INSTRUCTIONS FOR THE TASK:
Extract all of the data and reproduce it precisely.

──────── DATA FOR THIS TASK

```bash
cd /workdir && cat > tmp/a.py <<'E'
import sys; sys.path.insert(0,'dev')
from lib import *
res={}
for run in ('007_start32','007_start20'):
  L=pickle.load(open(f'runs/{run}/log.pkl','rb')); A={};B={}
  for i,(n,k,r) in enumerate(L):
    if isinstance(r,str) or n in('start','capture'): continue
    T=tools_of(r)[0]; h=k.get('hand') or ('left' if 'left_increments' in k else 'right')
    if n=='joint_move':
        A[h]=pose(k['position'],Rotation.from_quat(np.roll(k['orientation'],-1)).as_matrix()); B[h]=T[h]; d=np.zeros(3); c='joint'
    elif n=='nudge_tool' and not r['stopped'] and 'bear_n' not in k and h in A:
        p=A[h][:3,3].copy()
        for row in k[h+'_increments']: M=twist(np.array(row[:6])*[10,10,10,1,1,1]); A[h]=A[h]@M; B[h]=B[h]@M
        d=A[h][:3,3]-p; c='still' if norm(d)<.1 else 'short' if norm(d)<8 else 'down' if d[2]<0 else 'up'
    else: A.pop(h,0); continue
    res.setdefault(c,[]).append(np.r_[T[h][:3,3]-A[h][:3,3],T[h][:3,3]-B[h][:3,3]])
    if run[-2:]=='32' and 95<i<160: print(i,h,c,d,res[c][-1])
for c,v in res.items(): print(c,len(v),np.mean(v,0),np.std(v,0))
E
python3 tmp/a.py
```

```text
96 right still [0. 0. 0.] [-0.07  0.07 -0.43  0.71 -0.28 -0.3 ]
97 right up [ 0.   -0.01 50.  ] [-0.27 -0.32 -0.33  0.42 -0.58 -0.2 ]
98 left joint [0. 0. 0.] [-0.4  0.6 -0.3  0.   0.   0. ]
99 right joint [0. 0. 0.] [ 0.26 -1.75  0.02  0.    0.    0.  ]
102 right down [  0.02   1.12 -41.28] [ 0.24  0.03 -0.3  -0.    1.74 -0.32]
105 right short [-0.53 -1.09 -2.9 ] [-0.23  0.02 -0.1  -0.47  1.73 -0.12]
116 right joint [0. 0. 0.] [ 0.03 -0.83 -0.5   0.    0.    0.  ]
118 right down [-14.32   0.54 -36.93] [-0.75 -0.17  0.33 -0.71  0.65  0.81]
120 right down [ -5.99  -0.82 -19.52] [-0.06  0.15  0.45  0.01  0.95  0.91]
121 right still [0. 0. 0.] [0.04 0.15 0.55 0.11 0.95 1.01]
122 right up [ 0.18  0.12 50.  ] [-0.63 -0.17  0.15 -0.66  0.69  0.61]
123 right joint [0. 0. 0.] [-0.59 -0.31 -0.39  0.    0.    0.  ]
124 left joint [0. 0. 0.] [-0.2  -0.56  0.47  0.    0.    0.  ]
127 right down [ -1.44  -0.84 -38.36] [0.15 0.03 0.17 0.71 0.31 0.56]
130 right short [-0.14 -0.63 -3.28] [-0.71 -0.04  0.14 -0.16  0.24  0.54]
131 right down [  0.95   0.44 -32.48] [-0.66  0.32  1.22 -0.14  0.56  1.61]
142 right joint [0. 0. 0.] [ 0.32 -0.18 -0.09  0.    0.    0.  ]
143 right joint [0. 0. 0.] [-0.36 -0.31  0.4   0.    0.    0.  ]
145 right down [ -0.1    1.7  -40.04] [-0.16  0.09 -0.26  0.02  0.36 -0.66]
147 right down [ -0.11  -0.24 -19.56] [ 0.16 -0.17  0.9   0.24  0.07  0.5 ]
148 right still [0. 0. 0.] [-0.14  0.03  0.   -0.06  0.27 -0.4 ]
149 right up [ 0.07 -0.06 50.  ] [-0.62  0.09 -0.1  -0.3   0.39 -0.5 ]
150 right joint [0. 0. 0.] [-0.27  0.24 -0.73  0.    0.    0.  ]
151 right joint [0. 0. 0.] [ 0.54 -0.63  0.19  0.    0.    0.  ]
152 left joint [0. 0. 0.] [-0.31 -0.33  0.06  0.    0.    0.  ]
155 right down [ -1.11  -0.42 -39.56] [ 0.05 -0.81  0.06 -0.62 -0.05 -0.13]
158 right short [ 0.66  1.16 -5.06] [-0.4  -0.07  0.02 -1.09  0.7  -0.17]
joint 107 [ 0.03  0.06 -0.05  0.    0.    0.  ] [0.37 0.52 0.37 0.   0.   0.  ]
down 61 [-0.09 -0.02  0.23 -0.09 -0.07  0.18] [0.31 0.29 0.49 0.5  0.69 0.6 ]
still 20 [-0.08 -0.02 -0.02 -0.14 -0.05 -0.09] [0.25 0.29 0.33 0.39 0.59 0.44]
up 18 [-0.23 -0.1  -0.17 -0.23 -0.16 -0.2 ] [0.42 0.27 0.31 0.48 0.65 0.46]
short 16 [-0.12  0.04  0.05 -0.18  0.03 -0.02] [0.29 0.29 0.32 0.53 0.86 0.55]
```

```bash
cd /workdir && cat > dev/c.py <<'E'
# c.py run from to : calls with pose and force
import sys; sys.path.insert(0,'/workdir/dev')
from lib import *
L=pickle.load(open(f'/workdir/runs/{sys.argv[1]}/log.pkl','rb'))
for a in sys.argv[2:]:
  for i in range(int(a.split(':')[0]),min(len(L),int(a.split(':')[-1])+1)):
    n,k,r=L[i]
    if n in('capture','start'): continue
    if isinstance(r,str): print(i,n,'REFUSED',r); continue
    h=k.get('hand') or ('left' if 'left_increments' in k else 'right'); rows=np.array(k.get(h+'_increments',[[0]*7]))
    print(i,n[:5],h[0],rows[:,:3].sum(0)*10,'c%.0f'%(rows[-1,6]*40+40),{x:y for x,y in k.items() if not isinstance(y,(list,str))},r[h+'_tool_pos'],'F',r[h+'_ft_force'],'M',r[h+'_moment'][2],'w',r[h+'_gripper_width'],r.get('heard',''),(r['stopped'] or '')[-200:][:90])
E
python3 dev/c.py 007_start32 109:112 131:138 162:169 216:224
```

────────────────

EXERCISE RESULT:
```bash
cd /workdir && cat > tmp/a.py <<'E'
import sys; sys.path.insert(0,'dev')
from lib import *
res={}
for run in ('007_start32','007_start20'):
  L=pickle.load(open(f'runs/{run}/log.pkl','rb')); A={};B={}
  for i,(n,k,r) in enumerate(L):
    if isinstance(r,str) or n in('start','capture'): continue
    T=tools_of(r)[0]; h=k.get('hand') or ('left' if 'left_increments' in k else 'right')
    if n=='joint_move':
        A[h]=pose(k['position'],Rotation.from_quat(np.roll(k['orientation'],-1)).as_matrix()); B[h]=T[h]; d=np.zeros(3); c='joint'
    elif n=='nudge_tool' and not r['stopped'] and 'bear_n' not in k and h in A:
        p=A[h][:3,3].copy()
        for row in k[h+'_increments']: M=twist(np.array(row[:6])*[10,10,10,1,1,1]); A[h]=A[h]@M; B[h]=B[h]@M
        d=A[h][:3,3]-p; c='still' if norm(d)<.1 else 'short' if norm(d)<8 else 'down' if d[2]<0 else 'up'
    else: A.pop(h,0); continue
    res.setdefault(c,[]).append(np.r_[T[h][:3,3]-A[h][:3,3],T[h][:3,3]-B[h][:3,3]])
    if run[-2:]=='32' and 95<i<160: print(i,h,c,d,res[c][-1])
for c,v in res.items(): print(c,len(v),np.mean(v,0),np.std(v,0))
E
python3 tmp/a.py
```

```text
96 right still [0. 0. 0.] [-0.07  0.07 -0.43  0.71 -0.28 -0.3 ]
97 right up [ 0.   -0.01 50.  ] [-0.27 -0.32 -0.33  0.42 -0.58 -0.2 ]
98 left joint [0. 0. 0.] [-0.4  0.6 -0.3  0.   0.   0. ]
99 right joint [0. 0. 0.] [ 0.26 -1.75  0.02  0.    0.    0.  ]
102 right down [  0.02   1.12 -41.28] [ 0.24  0.03 -0.3  -0.    1.74 -0.32]
105 right short [-0.53 -1.09 -2.9 ] [-0.23  0.02 -0.1  -0.47  1.73 -0.12]
116 right joint [0. 0. 0.] [ 0.03 -0.83 -0.5   0.    0.    0.  ]
118 right down [-14.32   0.54 -36.93] [-0.75 -0.17  0.33 -0.71  0.65  0.81]
120 right down [ -5.99  -0.82 -19.52] [-0.06  0.15  0.45  0.01  0.95  0.91]
121 right still [0. 0. 0.] [0.04 0.15 0.55 0.11 0.95 1.01]
122 right up [ 0.18  0.12 50.  ] [-0.63 -0.17  0.15 -0.66  0.69  0.61]
123 right joint [0. 0. 0.] [-0.59 -0.31 -0.39  0.    0.    0.  ]
124 left joint [0. 0. 0.] [-0.2  -0.56  0.47  0.    0.    0.  ]
127 right down [ -1.44  -0.84 -38.36] [0.15 0.03 0.17 0.71 0.31 0.56]
130 right short [-0.14 -0.63 -3.28] [-0.71 -0.04  0.14 -0.16  0.24  0.54]
131 right down [  0.95   0.44 -32.48] [-0.66  0.32  1.22 -0.14  0.56  1.61]
142 right joint [0. 0. 0.] [ 0.32 -0.18 -0.09  0.    0.    0.  ]
143 right joint [0. 0. 0.] [-0.36 -0.31  0.4   0.    0.    0.  ]
145 right down [ -0.1    1.7  -40.04] [-0.16  0.09 -0.26  0.02  0.36 -0.66]
147 right down [ -0.11  -0.24 -19.56] [ 0.16 -0.17  0.9   0.24  0.07  0.5 ]
148 right still [0. 0. 0.] [-0.14  0.03  0.   -0.06  0.27 -0.4 ]
149 right up [ 0.07 -0.06 50.  ] [-0.62  0.09 -0.1  -0.3   0.39 -0.5 ]
150 right joint [0. 0. 0.] [-0.27  0.24 -0.73  0.    0.    0.  ]
151 right joint [0. 0. 0.] [ 0.54 -0.63  0.19  0.    0.    0.  ]
152 left joint [0. 0. 0.] [-0.31 -0.33  0.06  0.    0.    0.  ]
155 right down [ -1.11  -0.42 -39.56] [ 0.05 -0.81  0.06 -0.62 -0.05 -0.13]
158 right short [ 0.66  1.16 -5.06] [-0.4  -0.07  0.02 -1.09  0.7  -0.17]
joint 107 [ 0.03  0.06 -0.05  0.    0.    0.  ] [0.37 0.52 0.37 0.   0.   0.  ]
down 61 [-0.09 -0.02  0.23 -0.09 -0.07  0.18] [0.31 0.29 0.49 0.5  0.69 0.6 ]
still 20 [-0.08 -0.02 -0.02 -0.14 -0.05 -0.09] [0.25 0.29 0.33 0.39 0.59 0.44]
up 18 [-0.23 -0.1  -0.17 -0.23 -0.16 -0.2 ] [0.42 0.27 0.31 0.48 0.65 0.46]
short 16 [-0.12  0.04  0.05 -0.18  0.03 -0.02] [0.29 0.29 0.32 0.53 0.86 0.55]
```

```bash
cd /workdir && cat > dev/c.py <<'E'
# c.py run from to : calls with pose and force
import sys; sys.path.insert(0,'/workdir/dev')
from lib import *
L=pickle.load(open(f'/workdir/runs/{sys.argv[1]}/log.pkl','rb'))
for a in sys.argv[2:]:
  for i in range(int(a.split(':')[0]),min(len(L),int(a.split(':')[-1])+1)):
    n,k,r=L[i]
    if n in('capture','start'): continue
    if isinstance(r,str): print(i,n,'REFUSED',r); continue
    h=k.get('hand') or ('left' if 'left_increments' in k else 'right'); rows=np.array(k.get(h+'_increments',[[0]*7]))
    print(i,n[:5],h[0],rows[:,:3].sum(0)*10,'c%.0f'%(rows[-1,6]*40+40),{x:y for x,y in k.items() if not isinstance(y,(list,str))},r[h+'_tool_pos'],'F',r[h+'_ft_force'],'M',r[h+'_moment'][2],'w',r[h+'_gripper_width'],r.get('heard',''),(r['stopped'] or '')[-200:][:90])
E
python3 dev/c.py 007_start32 109:112 131:138 162:169 216:224
```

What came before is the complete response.